La vue rassurante du chalet combla Sans de joie. Toriel poussa doucement la porte et entra. Elle déposa Sans dans le grand canapé, où Undyne, le visage tiré par des larmes qui avaient coulé en grand nombre, l'accueillit d'un grand câlin, rassurée. Toriel s'excusa et quitta la maison à la hâte, en promettant de revenir rapidement pour le soigner. Sans serra la fillette contre lui, puis son frère, en manque d'affection, qui vint se greffer à lui comme si sa vie en dépendait. De l'autre côté de la pièce, Charlie, silencieux, se contenta d'un signe de tête.


"J'ai cru que tu étais parti pour toujours, pleurnicha Papyrus. Ne fais plus jamais ça.

— Tout comme lui, approuva Undyne dans le même état.

— Je vous le promets, je suis désolé, les rassura Sans. Je... Je sais pas ce qui m'a pris...

— Je m'en fiche, mais le refais plus, insista son petit frère."


Il lui tapota doucement la tête. Une grand fracas les fit tous sursauter. Ils relevèrent la tête : un immense mur translucide passa les murs de la maison. Les enfants crièrent, mais il ne fit que leur passer autour, ils le sentirent à peine. Le sort continua sa route jusqu'à s'arrêter à la frontière du camp d'entraînement. Toriel retourna à eux quelques minutes plus tard, satisfaite.


"Avec ça, ils peuvent toujours venir, dit-elle avec une certaine agressivité, non-tournée vers eux, mais vers ce qui pouvait se trouver au-delà de l'énorme dôme qui les entourait désormais. Nous sommes en sécurité, ne vous inquiétez pas. Ils devront me passer sur le corps s'ils veulent s'en prendre à vous."

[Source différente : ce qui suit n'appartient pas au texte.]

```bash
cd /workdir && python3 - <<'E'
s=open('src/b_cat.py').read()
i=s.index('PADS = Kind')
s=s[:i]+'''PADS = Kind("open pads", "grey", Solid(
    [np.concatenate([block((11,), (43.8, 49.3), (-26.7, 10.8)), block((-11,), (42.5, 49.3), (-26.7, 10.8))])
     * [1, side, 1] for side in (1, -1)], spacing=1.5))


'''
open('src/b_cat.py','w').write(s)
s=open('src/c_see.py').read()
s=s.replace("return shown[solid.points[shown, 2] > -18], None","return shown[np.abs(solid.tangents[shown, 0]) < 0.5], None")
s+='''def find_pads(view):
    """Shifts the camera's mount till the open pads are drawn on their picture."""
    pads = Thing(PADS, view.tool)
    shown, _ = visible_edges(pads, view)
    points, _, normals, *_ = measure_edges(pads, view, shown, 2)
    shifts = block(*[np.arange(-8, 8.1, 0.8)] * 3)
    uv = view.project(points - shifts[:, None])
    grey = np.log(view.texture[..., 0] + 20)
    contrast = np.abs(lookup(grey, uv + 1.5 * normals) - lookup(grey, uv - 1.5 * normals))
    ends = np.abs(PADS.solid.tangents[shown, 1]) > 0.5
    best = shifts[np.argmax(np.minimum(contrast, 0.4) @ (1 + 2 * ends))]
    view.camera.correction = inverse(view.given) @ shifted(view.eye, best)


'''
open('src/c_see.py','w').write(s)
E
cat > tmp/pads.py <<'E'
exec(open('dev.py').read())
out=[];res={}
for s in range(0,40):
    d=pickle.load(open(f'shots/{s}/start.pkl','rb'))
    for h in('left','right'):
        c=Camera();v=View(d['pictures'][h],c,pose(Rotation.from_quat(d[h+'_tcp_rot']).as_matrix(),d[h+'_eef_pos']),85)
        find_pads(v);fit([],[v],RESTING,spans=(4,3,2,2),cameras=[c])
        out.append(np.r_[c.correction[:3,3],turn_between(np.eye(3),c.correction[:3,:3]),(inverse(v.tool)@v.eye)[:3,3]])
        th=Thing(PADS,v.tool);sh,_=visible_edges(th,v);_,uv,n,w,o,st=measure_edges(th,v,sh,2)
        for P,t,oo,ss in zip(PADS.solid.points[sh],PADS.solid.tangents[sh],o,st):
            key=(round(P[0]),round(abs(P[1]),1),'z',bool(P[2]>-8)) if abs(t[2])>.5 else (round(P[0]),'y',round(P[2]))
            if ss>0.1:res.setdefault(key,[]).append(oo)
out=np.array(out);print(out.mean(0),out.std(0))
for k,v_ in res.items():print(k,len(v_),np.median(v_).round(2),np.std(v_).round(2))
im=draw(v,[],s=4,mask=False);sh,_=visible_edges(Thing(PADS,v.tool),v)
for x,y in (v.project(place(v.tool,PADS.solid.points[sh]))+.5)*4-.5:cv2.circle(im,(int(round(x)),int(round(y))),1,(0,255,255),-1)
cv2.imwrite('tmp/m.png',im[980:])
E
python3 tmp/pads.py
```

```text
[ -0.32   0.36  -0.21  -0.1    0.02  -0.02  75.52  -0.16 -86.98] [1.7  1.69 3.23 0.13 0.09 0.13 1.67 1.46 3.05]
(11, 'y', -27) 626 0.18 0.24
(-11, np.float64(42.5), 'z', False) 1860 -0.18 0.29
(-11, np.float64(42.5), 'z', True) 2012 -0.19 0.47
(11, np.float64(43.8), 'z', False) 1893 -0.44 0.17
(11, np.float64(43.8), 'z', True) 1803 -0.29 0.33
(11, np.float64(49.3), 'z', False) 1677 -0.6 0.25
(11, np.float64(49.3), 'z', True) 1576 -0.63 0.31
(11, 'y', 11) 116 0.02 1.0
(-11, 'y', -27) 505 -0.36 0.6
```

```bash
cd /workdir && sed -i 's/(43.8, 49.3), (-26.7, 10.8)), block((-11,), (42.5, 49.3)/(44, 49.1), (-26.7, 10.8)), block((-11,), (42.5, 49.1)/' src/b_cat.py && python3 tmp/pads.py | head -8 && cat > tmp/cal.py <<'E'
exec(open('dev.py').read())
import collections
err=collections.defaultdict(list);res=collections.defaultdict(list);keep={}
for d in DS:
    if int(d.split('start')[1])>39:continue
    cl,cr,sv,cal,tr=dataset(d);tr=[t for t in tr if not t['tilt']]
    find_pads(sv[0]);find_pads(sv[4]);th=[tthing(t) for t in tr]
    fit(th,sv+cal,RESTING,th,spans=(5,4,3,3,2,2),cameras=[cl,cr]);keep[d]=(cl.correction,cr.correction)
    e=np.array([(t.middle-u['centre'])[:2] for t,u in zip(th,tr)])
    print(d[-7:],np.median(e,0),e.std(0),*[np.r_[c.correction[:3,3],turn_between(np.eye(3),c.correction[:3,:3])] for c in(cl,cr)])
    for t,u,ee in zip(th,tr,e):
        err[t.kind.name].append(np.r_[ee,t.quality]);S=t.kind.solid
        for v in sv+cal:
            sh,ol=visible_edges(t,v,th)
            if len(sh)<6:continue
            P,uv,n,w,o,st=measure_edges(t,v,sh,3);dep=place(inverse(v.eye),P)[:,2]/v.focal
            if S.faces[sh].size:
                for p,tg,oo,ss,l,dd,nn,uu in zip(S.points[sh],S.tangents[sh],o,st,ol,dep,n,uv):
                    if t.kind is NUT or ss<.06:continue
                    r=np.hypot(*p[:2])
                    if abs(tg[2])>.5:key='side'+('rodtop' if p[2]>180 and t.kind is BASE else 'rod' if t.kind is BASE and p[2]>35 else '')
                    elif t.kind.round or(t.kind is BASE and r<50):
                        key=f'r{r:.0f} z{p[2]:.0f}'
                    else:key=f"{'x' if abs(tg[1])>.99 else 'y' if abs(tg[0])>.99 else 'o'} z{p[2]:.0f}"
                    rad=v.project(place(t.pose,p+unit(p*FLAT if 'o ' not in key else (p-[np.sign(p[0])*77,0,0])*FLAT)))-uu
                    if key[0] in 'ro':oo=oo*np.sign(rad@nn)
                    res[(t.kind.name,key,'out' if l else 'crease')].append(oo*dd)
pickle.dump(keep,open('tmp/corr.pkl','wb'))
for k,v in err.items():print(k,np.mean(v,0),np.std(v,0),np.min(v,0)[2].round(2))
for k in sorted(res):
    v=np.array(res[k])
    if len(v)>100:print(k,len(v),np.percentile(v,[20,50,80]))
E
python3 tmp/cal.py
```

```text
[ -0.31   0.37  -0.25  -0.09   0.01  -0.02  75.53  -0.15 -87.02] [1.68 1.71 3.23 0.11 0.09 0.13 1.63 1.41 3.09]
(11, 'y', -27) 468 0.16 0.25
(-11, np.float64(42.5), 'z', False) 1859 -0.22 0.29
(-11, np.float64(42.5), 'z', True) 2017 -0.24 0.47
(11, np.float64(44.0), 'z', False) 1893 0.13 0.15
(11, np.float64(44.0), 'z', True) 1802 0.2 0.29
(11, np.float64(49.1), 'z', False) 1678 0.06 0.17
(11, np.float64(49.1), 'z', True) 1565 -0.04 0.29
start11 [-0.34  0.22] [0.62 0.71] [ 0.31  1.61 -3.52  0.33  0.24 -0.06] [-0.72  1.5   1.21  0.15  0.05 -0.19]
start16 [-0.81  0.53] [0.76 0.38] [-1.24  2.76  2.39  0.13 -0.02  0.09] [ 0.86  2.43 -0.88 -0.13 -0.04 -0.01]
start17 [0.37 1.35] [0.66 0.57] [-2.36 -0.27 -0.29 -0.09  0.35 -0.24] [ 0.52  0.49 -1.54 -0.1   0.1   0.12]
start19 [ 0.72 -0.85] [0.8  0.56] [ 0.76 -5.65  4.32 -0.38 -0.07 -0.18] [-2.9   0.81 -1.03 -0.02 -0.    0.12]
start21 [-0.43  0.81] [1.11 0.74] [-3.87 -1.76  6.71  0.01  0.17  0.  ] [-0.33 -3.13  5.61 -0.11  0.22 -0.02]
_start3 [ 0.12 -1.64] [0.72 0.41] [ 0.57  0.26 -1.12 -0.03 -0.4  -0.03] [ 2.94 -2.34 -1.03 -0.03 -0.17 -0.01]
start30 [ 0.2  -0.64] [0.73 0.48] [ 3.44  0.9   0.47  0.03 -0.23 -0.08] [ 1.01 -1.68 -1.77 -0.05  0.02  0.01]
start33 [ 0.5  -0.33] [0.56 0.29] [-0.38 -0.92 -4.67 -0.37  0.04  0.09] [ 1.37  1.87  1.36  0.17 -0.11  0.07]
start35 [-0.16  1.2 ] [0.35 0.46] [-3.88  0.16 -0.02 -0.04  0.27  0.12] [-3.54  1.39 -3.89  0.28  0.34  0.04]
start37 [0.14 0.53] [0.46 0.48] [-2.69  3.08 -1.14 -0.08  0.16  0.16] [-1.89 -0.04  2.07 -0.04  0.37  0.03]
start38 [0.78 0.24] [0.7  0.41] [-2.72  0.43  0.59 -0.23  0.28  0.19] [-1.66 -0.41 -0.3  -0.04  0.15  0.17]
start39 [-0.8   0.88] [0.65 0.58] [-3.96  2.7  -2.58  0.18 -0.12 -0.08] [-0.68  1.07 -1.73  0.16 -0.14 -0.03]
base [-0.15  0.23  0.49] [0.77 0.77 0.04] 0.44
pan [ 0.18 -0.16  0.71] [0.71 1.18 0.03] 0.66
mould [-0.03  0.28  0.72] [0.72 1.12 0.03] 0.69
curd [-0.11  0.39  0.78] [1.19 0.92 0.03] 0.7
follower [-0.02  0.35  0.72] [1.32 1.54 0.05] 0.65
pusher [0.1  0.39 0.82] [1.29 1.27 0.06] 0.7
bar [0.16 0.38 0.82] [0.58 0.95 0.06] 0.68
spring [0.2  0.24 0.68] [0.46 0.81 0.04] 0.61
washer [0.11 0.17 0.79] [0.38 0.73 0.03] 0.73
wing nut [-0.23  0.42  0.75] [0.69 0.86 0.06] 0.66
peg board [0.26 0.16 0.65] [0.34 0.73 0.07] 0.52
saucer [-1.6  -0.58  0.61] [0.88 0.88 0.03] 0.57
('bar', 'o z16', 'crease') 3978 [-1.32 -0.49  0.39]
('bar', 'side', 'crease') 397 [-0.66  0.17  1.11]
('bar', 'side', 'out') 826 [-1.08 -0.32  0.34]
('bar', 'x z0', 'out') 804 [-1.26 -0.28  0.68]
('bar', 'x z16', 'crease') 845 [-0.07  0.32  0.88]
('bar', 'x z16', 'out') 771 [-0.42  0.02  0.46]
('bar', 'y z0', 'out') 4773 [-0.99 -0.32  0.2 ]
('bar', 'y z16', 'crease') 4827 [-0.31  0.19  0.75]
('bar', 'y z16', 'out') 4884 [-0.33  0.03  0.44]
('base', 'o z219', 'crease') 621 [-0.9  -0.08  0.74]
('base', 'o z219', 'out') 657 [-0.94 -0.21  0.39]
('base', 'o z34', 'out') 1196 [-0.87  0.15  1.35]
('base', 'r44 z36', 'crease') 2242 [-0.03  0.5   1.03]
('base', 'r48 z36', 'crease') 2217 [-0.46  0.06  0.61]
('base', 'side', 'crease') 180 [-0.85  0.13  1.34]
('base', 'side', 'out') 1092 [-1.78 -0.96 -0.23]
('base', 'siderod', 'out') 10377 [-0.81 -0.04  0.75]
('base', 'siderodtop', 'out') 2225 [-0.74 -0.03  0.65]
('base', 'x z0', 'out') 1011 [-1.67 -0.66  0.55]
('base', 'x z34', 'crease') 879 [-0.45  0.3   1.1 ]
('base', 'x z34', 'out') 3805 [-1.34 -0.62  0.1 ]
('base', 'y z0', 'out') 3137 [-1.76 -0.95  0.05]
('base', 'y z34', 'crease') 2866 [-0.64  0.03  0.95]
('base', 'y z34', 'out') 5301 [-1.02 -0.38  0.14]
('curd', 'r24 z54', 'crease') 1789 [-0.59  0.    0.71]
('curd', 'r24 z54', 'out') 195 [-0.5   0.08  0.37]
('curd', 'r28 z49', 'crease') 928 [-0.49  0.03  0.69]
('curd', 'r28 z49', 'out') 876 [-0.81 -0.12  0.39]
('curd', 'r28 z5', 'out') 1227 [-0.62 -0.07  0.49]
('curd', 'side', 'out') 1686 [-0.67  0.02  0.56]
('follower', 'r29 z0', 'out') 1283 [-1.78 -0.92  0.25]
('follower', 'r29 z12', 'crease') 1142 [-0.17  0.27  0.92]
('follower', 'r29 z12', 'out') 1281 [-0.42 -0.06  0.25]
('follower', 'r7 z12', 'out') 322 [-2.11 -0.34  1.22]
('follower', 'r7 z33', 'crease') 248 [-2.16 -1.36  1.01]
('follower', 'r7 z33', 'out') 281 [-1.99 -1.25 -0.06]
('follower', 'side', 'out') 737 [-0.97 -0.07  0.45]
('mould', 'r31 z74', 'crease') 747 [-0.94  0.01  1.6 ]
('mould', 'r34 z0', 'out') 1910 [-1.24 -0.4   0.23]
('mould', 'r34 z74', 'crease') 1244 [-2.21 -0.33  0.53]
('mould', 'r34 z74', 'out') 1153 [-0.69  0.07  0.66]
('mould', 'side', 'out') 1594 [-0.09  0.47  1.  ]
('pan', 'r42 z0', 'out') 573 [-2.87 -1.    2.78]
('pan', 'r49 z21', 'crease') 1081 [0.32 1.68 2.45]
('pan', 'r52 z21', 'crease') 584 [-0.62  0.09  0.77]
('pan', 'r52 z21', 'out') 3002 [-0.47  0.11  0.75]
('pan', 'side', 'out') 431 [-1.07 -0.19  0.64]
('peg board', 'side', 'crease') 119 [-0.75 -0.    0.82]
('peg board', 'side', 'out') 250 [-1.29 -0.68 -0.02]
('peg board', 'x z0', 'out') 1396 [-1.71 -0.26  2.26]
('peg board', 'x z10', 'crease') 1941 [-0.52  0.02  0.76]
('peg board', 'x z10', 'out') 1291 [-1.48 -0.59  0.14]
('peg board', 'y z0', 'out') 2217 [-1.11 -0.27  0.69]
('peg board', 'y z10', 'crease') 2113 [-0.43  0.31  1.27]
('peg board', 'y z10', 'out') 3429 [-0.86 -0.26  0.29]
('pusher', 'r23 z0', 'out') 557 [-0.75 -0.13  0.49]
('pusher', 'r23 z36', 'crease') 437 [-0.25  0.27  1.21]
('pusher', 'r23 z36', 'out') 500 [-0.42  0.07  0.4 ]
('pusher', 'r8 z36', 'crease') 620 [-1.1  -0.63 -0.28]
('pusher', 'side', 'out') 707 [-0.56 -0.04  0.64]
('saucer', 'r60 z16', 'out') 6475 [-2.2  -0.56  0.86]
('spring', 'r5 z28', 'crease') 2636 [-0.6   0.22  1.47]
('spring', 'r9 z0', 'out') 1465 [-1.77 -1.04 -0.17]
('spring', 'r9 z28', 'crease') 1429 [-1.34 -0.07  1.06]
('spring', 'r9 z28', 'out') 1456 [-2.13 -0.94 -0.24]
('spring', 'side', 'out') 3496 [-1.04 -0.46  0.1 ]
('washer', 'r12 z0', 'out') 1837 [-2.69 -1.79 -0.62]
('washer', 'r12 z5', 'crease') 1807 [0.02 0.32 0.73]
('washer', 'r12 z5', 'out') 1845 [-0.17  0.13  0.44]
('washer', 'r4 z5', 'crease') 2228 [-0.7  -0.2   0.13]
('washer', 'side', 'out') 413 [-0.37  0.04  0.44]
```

Sans aurait voulu la croire, de toute son âme, mais il savait pertinemment que leur survie n'était plus garantie. Gaster avait inventé la plupart des systèmes de protection de leur peuple. Cela ne prendrait guère plus de quelques minutes avant qu'il ne se débarrasse de la barrière magique dressée autour d'eux. La reine décrocha gentiment Papyrus de son frère et s'installa derrière lui pour inspecter son crâne.


Dès qu'elle appuya un peu dessus, le squelette se plia en deux de douleur en serrant les dents. Papyrus posa ses deux mains sur sa bouche, horrifié.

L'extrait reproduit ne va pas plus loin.